Poem of the Month
Poem
Letter to My Sister
Remember that Sunday morning In February?
We went to the Labour Temple in Regina
to watch our cousin Jenny practice
with the Poltava dancers. The family had
buried our grandmother’s ashes the day before
beside our grandfather’s grave in a graveyard
just outside the city. It was bitter cold.
It was snowing. Everyone wore long black coats.
Our mother and aunts and uncle lowered
Grandma’s urn into a hole in permafrost
so hard the gravedigger must have had to drill it
with an auger. The next day, we watched
Jenny dance. I remembered Jenny from
years ago at our cousin’s wedding outside
Medicine Hat; that same wedding where Mom
had a low blood sugar late at night and almost
died because we couldn’t find any juice or
Life Savers in the hotel room. We’d danced
all night in our polka dot dresses, begged
Jenny to spin in the middle of the dance floor
all ba-donk-a-donk-donk and junk-in-the-trunk,
but she refused and refused until, finally, she gave
up and spun like a revved-up ballerina.
It was pretty cool, years later, to see her dancing
at the hall with the whole troupe. They were super
young, weren’t they? Warming up, the girls
seemed like ballet dancers in their legwarmers
and leggings and the boys were lean and tall
and wore soccer jerseys. Man, those boys could jump.

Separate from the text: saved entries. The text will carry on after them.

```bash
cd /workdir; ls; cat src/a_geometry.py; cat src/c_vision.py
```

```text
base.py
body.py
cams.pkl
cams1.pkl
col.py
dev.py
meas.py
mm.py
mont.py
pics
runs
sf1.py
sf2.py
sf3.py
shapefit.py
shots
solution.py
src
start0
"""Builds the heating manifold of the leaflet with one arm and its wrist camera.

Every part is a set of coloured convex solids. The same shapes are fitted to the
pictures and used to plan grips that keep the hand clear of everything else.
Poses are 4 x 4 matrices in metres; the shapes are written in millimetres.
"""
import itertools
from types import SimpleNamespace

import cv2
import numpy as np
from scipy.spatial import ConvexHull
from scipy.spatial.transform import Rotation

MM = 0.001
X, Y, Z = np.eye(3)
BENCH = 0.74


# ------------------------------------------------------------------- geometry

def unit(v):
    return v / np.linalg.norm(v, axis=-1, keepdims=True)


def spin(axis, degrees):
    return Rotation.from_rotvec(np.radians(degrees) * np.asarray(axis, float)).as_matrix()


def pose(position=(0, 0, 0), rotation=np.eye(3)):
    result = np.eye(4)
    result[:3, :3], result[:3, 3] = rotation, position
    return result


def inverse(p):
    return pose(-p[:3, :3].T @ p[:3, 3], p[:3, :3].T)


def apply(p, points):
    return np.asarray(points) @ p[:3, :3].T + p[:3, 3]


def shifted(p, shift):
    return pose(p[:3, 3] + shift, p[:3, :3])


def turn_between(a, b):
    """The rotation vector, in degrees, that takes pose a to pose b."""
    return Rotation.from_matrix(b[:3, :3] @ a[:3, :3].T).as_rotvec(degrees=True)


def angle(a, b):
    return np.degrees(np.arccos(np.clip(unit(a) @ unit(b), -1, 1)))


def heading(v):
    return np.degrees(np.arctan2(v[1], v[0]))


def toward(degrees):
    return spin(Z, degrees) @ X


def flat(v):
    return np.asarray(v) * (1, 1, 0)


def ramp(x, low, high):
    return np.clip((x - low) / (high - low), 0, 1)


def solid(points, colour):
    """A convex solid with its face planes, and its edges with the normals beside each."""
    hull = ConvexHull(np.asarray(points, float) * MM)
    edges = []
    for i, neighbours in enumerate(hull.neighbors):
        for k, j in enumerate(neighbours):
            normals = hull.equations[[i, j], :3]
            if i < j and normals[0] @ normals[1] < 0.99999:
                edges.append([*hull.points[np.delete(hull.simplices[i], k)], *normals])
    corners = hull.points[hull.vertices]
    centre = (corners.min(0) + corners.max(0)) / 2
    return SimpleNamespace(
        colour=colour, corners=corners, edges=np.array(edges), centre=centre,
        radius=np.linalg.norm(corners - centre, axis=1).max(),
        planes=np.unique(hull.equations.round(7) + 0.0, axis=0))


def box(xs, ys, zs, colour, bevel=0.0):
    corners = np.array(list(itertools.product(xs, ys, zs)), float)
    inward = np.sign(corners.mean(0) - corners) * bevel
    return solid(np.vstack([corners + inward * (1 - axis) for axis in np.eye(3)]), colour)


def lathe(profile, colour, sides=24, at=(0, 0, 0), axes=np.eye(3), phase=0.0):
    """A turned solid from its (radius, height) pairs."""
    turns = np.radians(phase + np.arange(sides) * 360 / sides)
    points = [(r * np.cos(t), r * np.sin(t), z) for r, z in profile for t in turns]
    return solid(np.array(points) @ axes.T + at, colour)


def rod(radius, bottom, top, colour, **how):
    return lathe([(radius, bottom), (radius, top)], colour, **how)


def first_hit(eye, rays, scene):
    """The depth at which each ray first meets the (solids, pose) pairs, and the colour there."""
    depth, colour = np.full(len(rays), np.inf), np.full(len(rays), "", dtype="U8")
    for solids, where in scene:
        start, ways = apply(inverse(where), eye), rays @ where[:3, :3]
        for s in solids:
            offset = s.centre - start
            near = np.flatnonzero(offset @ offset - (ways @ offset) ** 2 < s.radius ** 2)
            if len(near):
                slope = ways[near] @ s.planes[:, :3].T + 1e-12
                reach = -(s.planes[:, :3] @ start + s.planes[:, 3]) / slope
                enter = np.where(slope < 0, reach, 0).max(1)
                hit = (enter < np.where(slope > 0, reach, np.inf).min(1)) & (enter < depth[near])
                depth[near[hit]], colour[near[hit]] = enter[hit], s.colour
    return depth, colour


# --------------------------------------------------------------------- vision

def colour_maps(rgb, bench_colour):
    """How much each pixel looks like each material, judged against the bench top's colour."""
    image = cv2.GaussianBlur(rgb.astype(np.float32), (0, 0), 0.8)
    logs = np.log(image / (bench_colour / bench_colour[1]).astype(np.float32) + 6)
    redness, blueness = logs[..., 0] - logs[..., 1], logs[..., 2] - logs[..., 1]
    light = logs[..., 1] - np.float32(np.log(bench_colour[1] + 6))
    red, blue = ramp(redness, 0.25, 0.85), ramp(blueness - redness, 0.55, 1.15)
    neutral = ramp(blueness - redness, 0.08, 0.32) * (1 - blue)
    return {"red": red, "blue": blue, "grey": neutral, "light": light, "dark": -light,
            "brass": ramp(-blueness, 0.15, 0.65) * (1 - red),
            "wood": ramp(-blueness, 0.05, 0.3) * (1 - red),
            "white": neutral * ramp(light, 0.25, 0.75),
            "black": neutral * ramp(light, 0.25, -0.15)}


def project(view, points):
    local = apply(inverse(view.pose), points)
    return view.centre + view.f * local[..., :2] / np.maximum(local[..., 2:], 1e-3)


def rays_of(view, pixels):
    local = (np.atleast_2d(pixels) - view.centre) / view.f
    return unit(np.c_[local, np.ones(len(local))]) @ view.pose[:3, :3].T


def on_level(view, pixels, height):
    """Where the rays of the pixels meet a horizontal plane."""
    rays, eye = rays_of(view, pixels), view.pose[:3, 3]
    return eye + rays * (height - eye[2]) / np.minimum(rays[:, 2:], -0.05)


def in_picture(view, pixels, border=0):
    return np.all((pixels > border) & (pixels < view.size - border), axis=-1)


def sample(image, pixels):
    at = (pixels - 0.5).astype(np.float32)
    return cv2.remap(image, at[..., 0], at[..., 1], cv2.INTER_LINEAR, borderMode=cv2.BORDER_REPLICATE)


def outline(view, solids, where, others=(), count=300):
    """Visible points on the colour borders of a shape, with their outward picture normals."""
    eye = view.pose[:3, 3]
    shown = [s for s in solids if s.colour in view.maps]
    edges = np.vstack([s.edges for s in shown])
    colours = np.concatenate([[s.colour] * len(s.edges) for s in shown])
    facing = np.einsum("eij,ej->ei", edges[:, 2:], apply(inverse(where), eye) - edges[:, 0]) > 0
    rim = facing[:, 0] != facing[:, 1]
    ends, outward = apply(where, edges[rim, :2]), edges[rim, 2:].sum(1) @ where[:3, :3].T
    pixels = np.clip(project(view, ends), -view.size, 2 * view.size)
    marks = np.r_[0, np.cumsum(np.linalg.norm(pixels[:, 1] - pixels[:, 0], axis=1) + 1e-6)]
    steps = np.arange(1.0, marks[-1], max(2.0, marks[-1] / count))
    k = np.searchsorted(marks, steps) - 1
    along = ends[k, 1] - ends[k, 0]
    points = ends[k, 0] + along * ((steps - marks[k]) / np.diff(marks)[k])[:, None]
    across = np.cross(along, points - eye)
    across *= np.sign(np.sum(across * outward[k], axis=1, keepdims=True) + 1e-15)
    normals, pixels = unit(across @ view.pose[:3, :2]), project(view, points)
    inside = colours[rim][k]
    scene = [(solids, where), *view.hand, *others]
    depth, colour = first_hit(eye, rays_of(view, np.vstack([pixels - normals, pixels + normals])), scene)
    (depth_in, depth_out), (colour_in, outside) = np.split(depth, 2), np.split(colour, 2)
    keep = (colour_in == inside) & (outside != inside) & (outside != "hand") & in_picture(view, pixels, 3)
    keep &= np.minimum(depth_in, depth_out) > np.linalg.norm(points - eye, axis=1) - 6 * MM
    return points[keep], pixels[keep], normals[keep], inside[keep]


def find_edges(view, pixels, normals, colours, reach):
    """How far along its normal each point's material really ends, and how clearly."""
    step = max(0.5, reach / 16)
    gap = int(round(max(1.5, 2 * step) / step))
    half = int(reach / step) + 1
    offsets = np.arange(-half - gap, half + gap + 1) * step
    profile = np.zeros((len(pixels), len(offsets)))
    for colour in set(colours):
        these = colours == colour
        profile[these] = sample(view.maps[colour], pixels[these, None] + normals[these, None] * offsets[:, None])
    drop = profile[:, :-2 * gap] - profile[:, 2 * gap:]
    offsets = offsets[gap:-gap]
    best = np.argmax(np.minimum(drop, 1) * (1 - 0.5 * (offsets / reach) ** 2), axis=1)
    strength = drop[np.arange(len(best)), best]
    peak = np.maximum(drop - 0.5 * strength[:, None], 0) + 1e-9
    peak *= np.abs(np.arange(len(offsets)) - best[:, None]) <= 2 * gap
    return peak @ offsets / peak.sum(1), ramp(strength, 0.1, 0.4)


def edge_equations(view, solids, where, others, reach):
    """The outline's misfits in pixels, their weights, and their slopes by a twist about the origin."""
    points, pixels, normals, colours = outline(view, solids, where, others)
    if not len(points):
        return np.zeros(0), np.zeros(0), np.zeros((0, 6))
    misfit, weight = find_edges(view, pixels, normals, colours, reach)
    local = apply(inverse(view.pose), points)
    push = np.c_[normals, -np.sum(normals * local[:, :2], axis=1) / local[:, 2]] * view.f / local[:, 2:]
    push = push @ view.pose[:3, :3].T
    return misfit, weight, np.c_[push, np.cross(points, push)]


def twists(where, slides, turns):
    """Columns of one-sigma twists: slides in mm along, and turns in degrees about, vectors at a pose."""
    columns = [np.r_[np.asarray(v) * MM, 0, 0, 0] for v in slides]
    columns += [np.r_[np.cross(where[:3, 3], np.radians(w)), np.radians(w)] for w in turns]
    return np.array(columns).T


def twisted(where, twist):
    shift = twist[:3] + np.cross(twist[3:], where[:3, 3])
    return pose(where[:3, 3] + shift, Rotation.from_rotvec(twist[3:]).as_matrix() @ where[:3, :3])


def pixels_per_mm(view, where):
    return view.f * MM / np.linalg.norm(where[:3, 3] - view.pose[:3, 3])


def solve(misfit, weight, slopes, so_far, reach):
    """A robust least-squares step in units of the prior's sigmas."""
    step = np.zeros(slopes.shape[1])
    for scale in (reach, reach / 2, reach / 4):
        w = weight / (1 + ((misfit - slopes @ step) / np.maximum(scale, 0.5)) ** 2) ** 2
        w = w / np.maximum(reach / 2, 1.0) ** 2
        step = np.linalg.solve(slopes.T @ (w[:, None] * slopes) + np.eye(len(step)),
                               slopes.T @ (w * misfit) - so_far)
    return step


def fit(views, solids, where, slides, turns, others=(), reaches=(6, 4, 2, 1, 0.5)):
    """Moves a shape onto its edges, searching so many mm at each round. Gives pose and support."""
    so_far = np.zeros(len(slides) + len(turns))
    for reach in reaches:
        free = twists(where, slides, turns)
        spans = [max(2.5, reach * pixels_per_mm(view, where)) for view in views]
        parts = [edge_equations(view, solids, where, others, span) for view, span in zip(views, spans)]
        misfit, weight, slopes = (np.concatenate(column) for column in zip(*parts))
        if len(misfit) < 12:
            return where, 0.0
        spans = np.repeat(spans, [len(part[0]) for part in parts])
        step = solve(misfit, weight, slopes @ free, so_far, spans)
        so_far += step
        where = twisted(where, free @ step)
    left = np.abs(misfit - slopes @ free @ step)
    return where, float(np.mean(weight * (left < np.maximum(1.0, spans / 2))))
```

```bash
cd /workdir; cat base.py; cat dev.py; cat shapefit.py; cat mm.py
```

They’d swagger from one end of the hall
to the other and mimic dance moves they’d studied
on a video sent from Ukraine. They were stars.
And the girls; you could tell those girls loved them.
No wonder Jenny didn’t want to take centre stage
at that wedding. That job’s for men. But she could
spin and spin and spin and spin. Across town,
Granny’s ashes lay newly marked by a numbered
flag flying from a four-foot pole in case
we should need to find her in the snow. Jenny told us
she’d found our mother’s red boots in the attic
at the hall. Her name Cathy Gnius marked on the soles
in black marker. I mean, I know we know the story
of how our parents met, but didn’t you think
it felt like proof, knowing those boots were there?